In any case, my understanding of the Mycenaean Greeks is that they had colonies in western ‘Asia’, so that some part of ‘Asia’ was ‘Greek’ or ‘European’ even before the Greeks used the words ‘Europe’, ‘Asia’, or ‘Hellas’ (‘Greece’ comes from the Latin translation or equivalent). The Greeks in Homer do not have a presence in ‘Asia’, so maybe the story of the Trojan war gave a mythical poetic explanation of how Greeks happened to be the other side of the Aegean.
The Greek usage of ‘Europe’ once it did enter the language appears to have applied to some degree to anywhere Greeks lived, so could mean Greek colonies in ‘Asia’ as opposed to the non-Hellenic peoples around and among them. Later antique Greek usage anyway distinguishes the main body of Asia from the first Asia, which became ‘Mikra Asia’, or Asia Minor in Latin, or what is now known as Anatolia, though for whatever reason some people like to keep using the Latin phrase.
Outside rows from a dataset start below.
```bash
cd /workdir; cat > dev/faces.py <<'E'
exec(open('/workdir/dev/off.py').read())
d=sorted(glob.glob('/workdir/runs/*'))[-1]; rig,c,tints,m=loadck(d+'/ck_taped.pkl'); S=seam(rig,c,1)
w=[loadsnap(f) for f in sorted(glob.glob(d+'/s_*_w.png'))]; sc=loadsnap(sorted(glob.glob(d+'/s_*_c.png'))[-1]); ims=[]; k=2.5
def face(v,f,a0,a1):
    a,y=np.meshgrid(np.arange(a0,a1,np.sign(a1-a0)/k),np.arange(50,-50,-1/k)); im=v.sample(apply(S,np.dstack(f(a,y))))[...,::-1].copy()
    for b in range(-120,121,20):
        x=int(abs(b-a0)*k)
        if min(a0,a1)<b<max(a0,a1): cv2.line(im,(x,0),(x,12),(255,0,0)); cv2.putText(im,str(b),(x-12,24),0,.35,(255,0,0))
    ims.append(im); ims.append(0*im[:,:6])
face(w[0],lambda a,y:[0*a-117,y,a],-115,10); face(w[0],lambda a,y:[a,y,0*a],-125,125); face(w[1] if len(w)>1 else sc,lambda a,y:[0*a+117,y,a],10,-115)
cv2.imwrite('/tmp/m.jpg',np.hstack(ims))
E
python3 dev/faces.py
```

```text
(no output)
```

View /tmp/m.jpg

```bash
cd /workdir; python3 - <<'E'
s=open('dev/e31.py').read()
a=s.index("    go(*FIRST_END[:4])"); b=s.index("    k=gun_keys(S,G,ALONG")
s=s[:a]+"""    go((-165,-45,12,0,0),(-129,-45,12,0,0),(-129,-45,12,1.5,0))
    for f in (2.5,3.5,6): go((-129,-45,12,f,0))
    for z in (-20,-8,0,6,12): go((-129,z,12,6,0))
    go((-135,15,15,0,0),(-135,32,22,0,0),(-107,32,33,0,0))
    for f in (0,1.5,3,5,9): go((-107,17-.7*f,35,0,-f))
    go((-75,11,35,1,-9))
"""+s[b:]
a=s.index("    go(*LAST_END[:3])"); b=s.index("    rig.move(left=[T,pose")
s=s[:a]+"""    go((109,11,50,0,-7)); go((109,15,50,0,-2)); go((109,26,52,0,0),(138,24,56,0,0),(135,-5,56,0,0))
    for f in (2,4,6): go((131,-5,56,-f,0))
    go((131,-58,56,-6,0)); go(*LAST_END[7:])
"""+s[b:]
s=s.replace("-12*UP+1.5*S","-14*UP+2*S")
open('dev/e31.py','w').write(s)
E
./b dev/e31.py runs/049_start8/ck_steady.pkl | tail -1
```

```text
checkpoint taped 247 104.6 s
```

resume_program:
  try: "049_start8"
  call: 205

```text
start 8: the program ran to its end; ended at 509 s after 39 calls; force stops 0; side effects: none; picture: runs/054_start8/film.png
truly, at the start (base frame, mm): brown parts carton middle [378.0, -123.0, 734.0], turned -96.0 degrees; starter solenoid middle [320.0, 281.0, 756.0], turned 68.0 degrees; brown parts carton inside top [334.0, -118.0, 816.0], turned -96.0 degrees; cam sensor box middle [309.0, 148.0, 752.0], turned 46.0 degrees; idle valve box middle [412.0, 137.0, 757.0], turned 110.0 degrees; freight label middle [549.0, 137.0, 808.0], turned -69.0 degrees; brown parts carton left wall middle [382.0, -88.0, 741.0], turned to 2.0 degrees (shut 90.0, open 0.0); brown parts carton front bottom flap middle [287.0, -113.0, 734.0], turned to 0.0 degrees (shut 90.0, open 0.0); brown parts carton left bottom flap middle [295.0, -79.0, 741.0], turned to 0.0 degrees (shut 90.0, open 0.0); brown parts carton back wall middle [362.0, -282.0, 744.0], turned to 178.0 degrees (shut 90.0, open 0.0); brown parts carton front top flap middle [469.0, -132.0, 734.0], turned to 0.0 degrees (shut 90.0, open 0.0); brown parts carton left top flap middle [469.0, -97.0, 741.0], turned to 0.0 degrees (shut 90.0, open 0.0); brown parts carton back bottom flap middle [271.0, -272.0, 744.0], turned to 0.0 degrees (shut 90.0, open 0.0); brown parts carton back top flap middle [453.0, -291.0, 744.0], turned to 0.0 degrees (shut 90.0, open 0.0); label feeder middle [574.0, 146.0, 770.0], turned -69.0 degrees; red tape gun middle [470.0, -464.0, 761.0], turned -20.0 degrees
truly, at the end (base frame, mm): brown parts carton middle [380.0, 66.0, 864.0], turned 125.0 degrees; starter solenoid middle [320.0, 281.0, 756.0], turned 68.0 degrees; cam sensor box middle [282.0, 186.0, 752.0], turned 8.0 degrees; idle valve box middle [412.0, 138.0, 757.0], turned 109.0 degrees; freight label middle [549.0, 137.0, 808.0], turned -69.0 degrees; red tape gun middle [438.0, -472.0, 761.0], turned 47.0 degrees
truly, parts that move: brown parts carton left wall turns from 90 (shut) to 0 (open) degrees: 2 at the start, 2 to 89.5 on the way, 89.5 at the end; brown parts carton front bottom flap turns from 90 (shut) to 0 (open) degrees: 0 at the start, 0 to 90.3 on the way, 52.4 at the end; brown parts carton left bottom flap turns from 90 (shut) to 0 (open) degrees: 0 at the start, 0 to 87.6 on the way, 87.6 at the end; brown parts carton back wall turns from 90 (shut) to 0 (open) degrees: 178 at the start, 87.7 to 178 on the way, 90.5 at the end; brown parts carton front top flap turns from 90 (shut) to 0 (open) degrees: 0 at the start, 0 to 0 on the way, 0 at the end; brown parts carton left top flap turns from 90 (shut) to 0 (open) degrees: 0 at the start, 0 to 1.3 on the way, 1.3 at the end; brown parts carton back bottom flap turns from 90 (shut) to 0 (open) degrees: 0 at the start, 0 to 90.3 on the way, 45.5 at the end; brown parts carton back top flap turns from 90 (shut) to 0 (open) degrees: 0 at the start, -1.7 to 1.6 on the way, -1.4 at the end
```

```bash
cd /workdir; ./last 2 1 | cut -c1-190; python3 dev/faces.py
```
The consequences of the above is that Anatolia, was in some part Europe, and in any case not the same as Asia as a whole continent. It continued to be very Hellenic influenced through Roman times, and even more so after the fall of the Roman Empire in the west, meant that Rome continued as a Hellenic empire focused first on Constantinople and then Anatolia at least as much it was focused on the lands which are now Greece. So if Europe was the land of the Greeks, then Anatolia was the heart of Europe. In that case the entry of Turks into Anatolia, most easily located in time through the victory in 1071 of the Seljuk Sultan Alp Arslan over the Romans (as the ‘Byzantines’ thought themselves to be) at Manzikert, near Lake Van.
The continuing self-identification of the Hellenic dominated Empire centred on the New Rome, Constantinople, as Romans, which for some reason scholars decided to label Byzantium some time after the fall of the Roman Empire in the east in 1453, brings up another Homeric ambiguity. That is an ambiguity in the way Homer was used for establishing identity. The Romans made claim to be Trojan in origin, a claim turned into epic poetry by Virgil in The Aeneid. The Romans claimed to be from the city of Priam, Hector, Hecuba, Andromache, and Aeneas, which they only knew about from the Greeks. This Trojan identity to some degree reflected a wish to be distinguished from the Greeks, but only reinforces the degree to which the Romans used and absorbed Greek culture. So ‘Rome’ which is often regarded as a version of Europe, going back at least to Charlemagne who both claimed to be a Roman Emperor, as recognised by the Pope in Rome and to be Father of Europe, a claim at least recognised in his own court, is Troy, the Asian enemy of Europe-Greece, just one way of expressing the ambiguities. The idea of a Trojan origin parallel to Rome’s Trojan origin became influential in Medieval and Early Modern Europe, so is very much part of the history of European national state sovereignty claims. A version of it can be found, for example, in Geoffrey of Monmouth’s twelfth century History of the Kings of Britain.
If Homer stands at the beginning of European identity, then that beginning is the beginning of the ambiguous status of Anatolia, now expressed in the relationship of Turkey with European institutions, and the ambiguous ways in which sovereignty and state tradition have been articulated in Europe as essentially Greek, but also as essentially Roman so implicitly Trojan and not Greek-European. Of course the Trojan reference is not often brought up, but the importance at various points of Greece versus Rome, recently in some discussions of republican political theory for example, shows the uncertainties around unifying Greece and Rome as Europe, an uncertainty that was certainly significant for the Romans. Of course many other ambiguities can be found in Homer, in the history of European identity, and in the justifications of state sovereignty, but the ways in which these three themes intertwine is particularly significant.